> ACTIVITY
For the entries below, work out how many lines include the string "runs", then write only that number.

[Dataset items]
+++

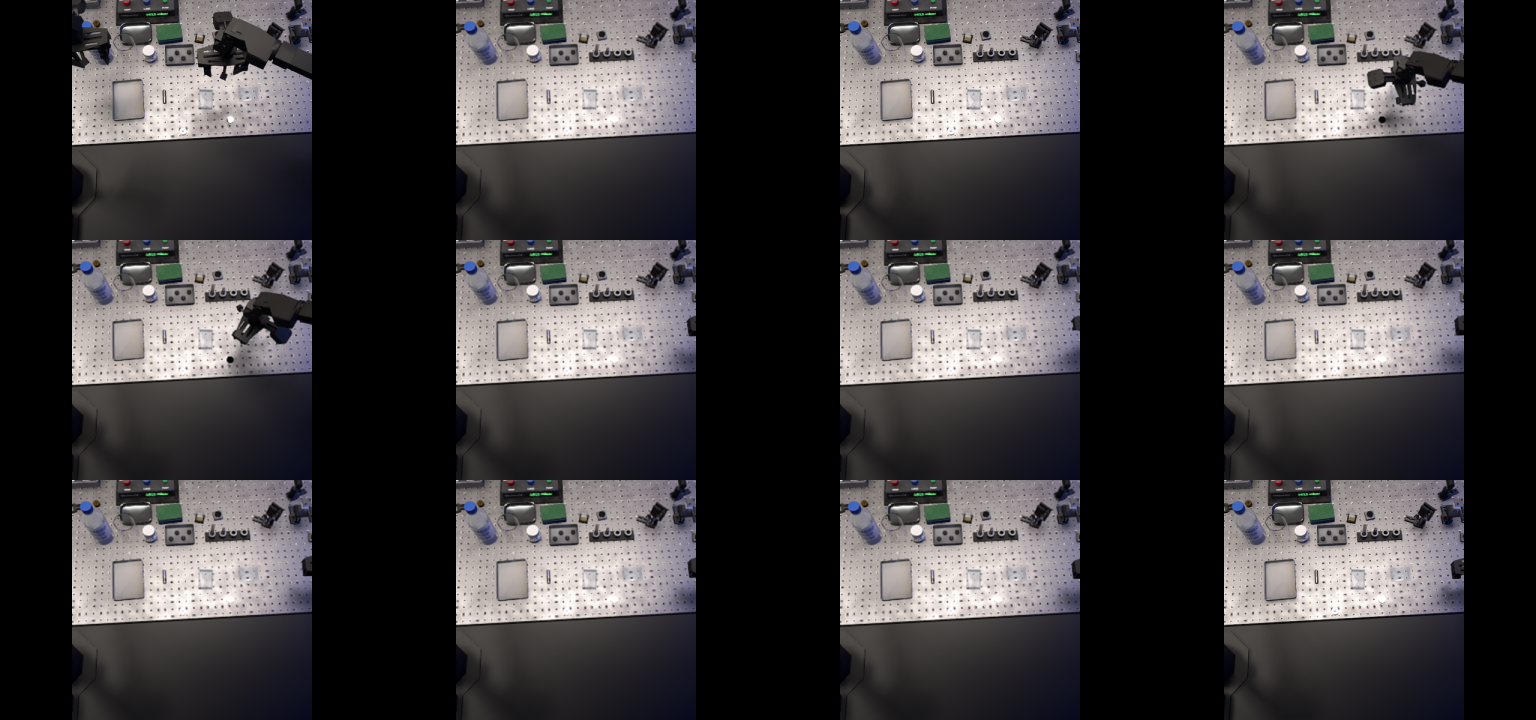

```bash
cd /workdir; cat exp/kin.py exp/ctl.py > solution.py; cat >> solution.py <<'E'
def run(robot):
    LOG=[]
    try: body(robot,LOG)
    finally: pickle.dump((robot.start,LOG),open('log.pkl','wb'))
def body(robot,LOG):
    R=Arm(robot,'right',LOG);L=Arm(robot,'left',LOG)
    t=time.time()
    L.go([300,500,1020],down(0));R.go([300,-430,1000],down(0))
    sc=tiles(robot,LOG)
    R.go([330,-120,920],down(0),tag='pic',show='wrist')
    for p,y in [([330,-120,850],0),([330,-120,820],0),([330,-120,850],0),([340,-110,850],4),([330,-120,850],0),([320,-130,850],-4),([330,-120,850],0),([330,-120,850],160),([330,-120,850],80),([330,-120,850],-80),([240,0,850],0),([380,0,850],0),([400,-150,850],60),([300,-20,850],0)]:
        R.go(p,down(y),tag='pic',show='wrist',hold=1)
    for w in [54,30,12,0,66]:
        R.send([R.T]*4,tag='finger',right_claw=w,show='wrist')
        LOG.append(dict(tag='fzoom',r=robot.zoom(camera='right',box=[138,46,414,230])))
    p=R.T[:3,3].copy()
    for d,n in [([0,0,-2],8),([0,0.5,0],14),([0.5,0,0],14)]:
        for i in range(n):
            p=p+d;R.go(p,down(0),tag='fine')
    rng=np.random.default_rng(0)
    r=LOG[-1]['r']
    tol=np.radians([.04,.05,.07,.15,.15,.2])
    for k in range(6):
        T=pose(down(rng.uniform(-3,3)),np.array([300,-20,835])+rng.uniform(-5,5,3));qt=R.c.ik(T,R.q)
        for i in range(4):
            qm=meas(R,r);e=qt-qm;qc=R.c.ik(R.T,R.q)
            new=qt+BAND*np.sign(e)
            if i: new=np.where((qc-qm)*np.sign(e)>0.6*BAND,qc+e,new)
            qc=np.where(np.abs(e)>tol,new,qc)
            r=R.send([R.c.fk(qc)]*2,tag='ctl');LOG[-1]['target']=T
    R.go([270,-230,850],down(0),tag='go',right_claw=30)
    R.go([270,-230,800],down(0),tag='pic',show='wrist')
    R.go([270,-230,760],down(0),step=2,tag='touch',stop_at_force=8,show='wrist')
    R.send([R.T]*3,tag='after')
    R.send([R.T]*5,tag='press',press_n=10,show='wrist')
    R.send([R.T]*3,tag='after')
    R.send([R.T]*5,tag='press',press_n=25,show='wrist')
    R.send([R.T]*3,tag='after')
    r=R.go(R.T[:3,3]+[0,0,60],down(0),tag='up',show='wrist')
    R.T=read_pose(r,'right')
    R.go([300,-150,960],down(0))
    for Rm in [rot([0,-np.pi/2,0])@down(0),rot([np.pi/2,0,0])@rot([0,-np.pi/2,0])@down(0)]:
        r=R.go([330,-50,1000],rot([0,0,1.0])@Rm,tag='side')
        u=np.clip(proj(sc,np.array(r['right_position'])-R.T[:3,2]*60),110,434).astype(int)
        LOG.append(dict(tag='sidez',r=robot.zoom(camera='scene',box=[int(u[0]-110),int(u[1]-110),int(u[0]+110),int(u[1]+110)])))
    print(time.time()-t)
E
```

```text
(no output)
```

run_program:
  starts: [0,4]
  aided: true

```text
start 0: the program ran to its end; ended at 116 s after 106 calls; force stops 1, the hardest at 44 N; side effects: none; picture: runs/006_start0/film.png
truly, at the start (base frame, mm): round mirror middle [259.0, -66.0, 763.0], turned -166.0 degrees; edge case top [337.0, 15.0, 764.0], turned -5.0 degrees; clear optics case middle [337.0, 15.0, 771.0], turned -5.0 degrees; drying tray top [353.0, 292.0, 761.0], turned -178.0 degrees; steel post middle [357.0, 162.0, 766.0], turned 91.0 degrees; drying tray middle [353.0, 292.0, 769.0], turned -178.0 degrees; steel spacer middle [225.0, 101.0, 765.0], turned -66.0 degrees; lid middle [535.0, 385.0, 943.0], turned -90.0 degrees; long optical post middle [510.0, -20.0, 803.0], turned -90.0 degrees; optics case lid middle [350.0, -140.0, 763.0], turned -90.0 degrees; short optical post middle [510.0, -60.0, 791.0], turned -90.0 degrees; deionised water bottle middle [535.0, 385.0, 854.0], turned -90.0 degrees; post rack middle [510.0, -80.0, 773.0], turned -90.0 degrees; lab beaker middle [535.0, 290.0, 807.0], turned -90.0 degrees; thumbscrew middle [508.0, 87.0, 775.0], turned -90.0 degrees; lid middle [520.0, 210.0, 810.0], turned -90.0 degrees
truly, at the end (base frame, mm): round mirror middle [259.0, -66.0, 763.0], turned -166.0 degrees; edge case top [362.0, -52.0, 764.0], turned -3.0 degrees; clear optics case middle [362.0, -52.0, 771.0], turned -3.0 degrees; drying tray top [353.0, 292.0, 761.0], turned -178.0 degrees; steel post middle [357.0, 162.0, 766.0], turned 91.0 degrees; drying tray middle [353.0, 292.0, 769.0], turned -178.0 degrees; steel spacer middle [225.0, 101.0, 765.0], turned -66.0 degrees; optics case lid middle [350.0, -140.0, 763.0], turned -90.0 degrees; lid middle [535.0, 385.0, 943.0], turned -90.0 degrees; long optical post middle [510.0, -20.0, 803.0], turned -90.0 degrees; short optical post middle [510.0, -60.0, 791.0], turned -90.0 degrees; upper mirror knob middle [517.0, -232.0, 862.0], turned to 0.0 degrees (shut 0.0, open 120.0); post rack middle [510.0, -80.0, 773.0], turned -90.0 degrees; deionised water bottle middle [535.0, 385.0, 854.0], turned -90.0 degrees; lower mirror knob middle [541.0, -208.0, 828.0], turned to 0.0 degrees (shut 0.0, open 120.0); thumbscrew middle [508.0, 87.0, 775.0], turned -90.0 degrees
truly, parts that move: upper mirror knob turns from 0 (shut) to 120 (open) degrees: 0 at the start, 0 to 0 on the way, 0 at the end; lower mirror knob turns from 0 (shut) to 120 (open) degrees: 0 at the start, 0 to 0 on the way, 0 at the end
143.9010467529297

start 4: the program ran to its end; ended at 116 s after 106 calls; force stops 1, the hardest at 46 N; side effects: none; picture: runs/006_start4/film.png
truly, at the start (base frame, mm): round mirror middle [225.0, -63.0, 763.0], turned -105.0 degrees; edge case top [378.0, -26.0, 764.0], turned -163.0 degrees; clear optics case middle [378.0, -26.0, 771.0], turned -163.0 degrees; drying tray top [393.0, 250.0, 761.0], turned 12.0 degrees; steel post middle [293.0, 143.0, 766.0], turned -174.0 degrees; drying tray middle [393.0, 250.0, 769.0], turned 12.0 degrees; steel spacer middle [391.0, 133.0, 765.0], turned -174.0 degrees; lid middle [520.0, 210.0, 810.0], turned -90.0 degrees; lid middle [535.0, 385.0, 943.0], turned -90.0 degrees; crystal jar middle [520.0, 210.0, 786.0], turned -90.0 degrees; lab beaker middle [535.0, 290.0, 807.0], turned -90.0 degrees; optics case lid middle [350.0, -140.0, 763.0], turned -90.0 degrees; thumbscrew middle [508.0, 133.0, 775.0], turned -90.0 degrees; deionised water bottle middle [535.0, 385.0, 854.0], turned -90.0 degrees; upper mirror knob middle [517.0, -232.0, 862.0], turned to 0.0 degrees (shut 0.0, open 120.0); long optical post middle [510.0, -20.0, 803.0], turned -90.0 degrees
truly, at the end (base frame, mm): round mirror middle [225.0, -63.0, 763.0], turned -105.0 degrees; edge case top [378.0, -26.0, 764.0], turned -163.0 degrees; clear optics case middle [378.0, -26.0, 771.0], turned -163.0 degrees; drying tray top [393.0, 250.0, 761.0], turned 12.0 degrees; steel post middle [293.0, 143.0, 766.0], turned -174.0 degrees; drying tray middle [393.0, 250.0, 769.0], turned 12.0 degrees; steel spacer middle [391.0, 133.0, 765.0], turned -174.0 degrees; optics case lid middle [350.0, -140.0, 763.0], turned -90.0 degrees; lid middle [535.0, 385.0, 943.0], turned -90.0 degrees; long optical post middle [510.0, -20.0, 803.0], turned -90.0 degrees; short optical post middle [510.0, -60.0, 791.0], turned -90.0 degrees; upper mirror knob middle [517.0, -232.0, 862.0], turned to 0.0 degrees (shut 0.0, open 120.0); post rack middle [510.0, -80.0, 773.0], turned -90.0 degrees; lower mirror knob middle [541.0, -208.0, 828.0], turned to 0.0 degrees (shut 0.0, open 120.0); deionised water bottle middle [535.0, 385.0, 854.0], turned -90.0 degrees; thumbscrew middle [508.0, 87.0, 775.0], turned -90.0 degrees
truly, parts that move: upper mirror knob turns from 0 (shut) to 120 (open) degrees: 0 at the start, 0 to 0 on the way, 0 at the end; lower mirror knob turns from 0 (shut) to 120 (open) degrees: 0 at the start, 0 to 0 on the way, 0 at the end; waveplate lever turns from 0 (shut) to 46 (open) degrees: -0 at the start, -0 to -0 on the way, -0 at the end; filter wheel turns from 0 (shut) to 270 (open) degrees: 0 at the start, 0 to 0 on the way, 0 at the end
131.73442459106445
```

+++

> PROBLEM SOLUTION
2